Try McMaster Carr. Here is their link to spacers and standoffs:

https://www.mcmaster.com/spacers/

Here is the link to long up to 200 mm 6mm Allen head bolts

https://www.mcmaster.com/screws/socket-head-screws/system-of-measurement~metric/alloy-steel-socket-head-screws-8/thread-size~m6/

If things are a bit too long? Grind 'me to length.

I like those tangs you made to gain length.
 
I ran over to HD and they didn't have any 6mm bolts long enough, longest was 55 so ran over to CT and they had up to 1.00 x 65 which I bought but its really 70mm thats needed. Installed nice, two bolt jobby for a spacer worked nice. I am off by a hair so I will add a washer.

I got it all mounted mounted this morning.
I got lucky, those brackets had to be reversed and holes opened up a tad, using the two closest holes I originally used for the mounting bracket, one is now for motor the other is for bracket and a long tab hanging off the end.

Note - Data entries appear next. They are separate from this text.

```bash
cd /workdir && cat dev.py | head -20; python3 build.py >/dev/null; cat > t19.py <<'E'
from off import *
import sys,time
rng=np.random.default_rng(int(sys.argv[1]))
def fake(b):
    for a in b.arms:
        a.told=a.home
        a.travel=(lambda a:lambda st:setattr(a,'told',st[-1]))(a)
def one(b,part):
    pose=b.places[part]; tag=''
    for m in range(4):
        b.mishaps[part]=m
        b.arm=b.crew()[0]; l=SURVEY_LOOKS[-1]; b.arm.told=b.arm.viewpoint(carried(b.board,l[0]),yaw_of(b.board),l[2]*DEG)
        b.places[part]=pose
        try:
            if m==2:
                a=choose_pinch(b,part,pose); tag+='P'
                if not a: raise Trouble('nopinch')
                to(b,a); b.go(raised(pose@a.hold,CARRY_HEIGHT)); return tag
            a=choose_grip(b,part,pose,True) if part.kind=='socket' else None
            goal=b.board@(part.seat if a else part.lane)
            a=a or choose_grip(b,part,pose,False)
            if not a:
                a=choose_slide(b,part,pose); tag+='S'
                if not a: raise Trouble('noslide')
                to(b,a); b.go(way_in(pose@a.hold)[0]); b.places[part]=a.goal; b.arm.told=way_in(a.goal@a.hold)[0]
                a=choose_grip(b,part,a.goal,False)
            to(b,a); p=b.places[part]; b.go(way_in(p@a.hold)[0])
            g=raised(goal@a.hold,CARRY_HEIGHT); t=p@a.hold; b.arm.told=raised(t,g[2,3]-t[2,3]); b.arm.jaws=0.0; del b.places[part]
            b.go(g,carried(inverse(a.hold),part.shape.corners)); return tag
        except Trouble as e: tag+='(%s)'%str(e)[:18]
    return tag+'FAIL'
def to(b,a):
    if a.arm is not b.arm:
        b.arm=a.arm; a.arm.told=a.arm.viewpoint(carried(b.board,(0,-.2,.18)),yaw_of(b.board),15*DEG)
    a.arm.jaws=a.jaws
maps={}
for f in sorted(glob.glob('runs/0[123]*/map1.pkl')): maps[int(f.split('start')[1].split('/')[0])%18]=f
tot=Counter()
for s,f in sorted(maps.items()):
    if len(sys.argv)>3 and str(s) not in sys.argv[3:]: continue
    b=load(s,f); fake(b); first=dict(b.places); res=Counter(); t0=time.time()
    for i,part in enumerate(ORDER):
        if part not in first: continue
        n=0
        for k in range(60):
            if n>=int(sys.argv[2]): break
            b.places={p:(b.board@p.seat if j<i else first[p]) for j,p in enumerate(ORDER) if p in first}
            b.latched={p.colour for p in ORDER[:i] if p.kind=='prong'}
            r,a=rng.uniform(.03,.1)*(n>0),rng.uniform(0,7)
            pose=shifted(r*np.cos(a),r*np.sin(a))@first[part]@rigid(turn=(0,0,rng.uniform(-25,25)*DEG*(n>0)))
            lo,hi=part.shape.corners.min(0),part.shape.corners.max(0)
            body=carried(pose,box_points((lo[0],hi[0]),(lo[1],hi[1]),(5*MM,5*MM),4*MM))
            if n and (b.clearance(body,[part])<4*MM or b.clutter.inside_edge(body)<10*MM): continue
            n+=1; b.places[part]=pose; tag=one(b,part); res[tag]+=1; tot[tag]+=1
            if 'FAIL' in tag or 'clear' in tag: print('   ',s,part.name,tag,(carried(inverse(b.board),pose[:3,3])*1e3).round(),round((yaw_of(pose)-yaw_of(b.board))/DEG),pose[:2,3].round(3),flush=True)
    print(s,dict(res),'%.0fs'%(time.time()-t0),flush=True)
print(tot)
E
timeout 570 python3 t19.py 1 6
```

I moved the bracket bolts to the inside (closest to bb)

There was to much not lining up having it the way I had it at first/the other way (for wider bb) and would have to take 20 minutes to make new metal tabs as there was much more space to fill.

I have a 7-8spd Clarks chain that aint lining up, and I dont have or want to use a tensioner so I hope a single speed chain will do the trick to have the chain tight.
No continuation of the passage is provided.